Banking, loans and cards

5 things to consider before taking out a business loan

New research* by specialist SME loans company Reparo Finance shows that almost half (47%) of small and medium-sized business owners and leaders are unwittingly exposing themselves to personal risk when borrowing money.

This is because they don’t understand what a ‘Personal Guarantee (PG) is. With this in mind, Reparo Finance’s Steve Richardson looks at the key things to consider when taking out a business loan to reduce risk and ensure borrowing money is right for your business.

1. Pinpoint the PG – read it once, and then read it again and again

Our research showed that of the SMEs who didn’t understand what a PG is, 18% believe it’s their personal guarantee that their business can honour repayments, whilst 14% think it shows they personally understand the terms and conditions of a loan.

The remaining 12% thought a PG is their guarantee that they’ve provided accurate and true information during the loan application, whilst 3% were unsure what a personal guarantee was and what it involves.

It is none of these things. It’s essentially an individual’s legal agreement that they will repay the money they are borrowing. Arguably, taking this into account, this part of the loan process is just as important as how much is being borrowed, the interest rates and the monthly repayment amounts.

SME owners and leaders must find the PG and properly understand what they are agreeing to and how much risk they are taking on.
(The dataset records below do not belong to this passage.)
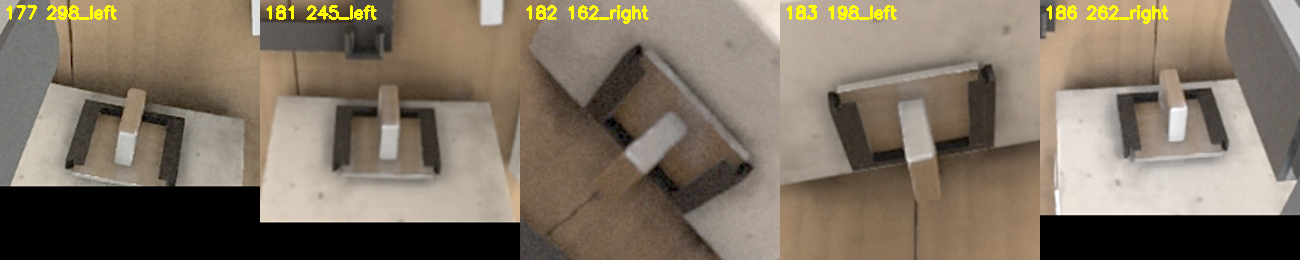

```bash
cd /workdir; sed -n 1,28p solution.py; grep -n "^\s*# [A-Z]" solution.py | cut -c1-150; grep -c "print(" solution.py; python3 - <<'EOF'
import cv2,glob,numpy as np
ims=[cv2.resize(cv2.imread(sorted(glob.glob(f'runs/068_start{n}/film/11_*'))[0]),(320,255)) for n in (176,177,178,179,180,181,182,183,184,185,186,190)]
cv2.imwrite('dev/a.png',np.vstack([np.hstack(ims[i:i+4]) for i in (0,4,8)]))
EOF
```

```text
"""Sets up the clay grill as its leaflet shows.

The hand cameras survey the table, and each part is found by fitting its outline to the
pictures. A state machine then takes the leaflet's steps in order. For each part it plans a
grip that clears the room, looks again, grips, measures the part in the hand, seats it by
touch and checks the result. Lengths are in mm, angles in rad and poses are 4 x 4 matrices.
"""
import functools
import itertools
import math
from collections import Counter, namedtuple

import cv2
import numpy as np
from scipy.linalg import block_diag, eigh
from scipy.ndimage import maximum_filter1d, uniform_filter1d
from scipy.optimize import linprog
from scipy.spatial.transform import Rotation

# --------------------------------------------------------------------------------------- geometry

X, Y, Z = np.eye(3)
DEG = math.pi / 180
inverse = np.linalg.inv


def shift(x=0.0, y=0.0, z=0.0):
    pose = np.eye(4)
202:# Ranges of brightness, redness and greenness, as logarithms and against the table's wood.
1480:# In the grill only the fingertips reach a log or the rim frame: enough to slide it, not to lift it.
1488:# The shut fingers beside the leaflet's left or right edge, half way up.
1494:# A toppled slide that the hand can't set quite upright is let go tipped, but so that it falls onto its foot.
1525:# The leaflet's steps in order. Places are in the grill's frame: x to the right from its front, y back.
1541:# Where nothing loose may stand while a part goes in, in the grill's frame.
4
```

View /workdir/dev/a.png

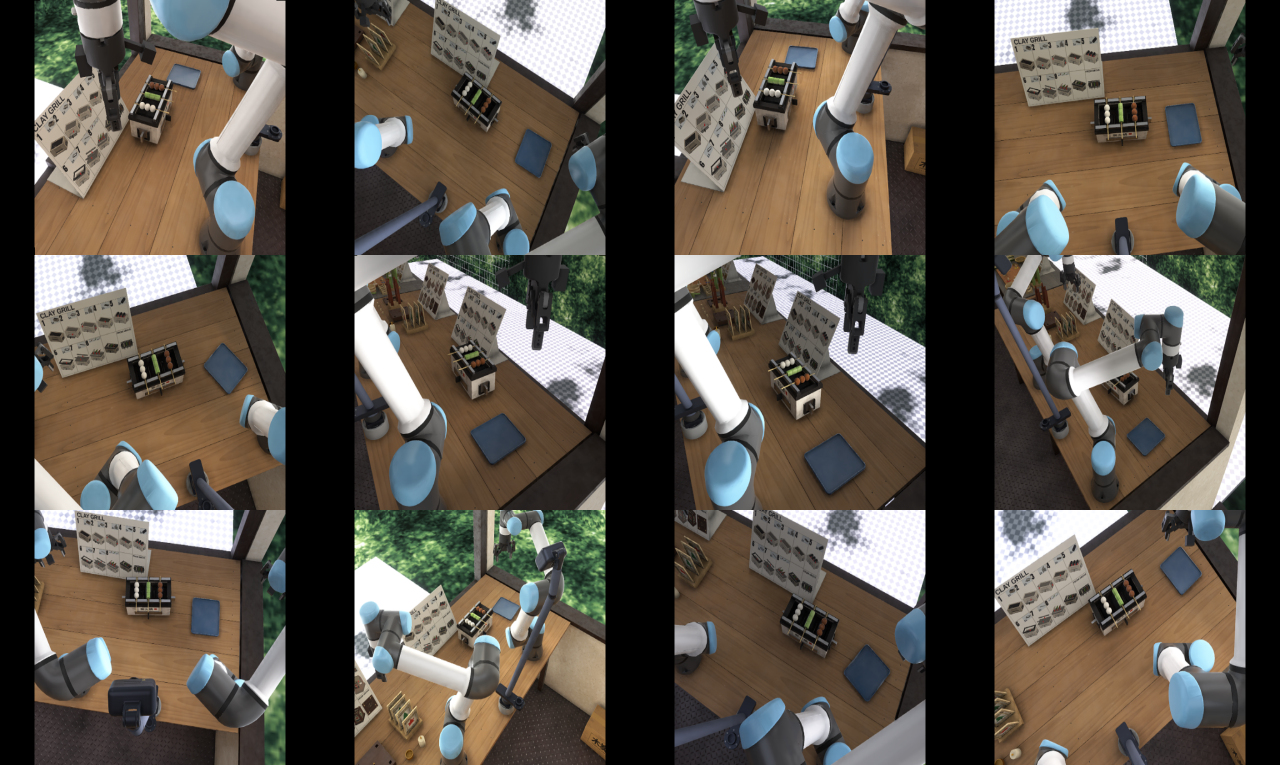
Equally important is the fact that the PG isn’t restricted to the trading status of a business, and it won’t be null and void if a company goes bust – something around one in ten (11%) SMEs wrongly believe.

2. Take independent legal advice

A clear explanation of terms and conditions is a top-ranking factor that influences SMEs when taking on external finance. However, borrowers shouldn’t rely solely on what a lender or broker tells them about loan terms and conditions. Instead, company owners and leaders should consult an independent lawyer and ask their advice about what the small print involves, which includes a review of the PG. Taking this approach can ensure the borrower is completely aware of, and comfortable with, the level of risk they are accepting as part of the loan agreement.

taking out a business loan

3. Ask what’s in it for the broker

Intermediaries such as finance brokers can do a fantastic job of recommending the right loan deal. However, whilst this may sound obvious, they don’t do this for free. Borrowers must remind themselves of this and should ask what level of commission a broker will receive as part of the loan agreement.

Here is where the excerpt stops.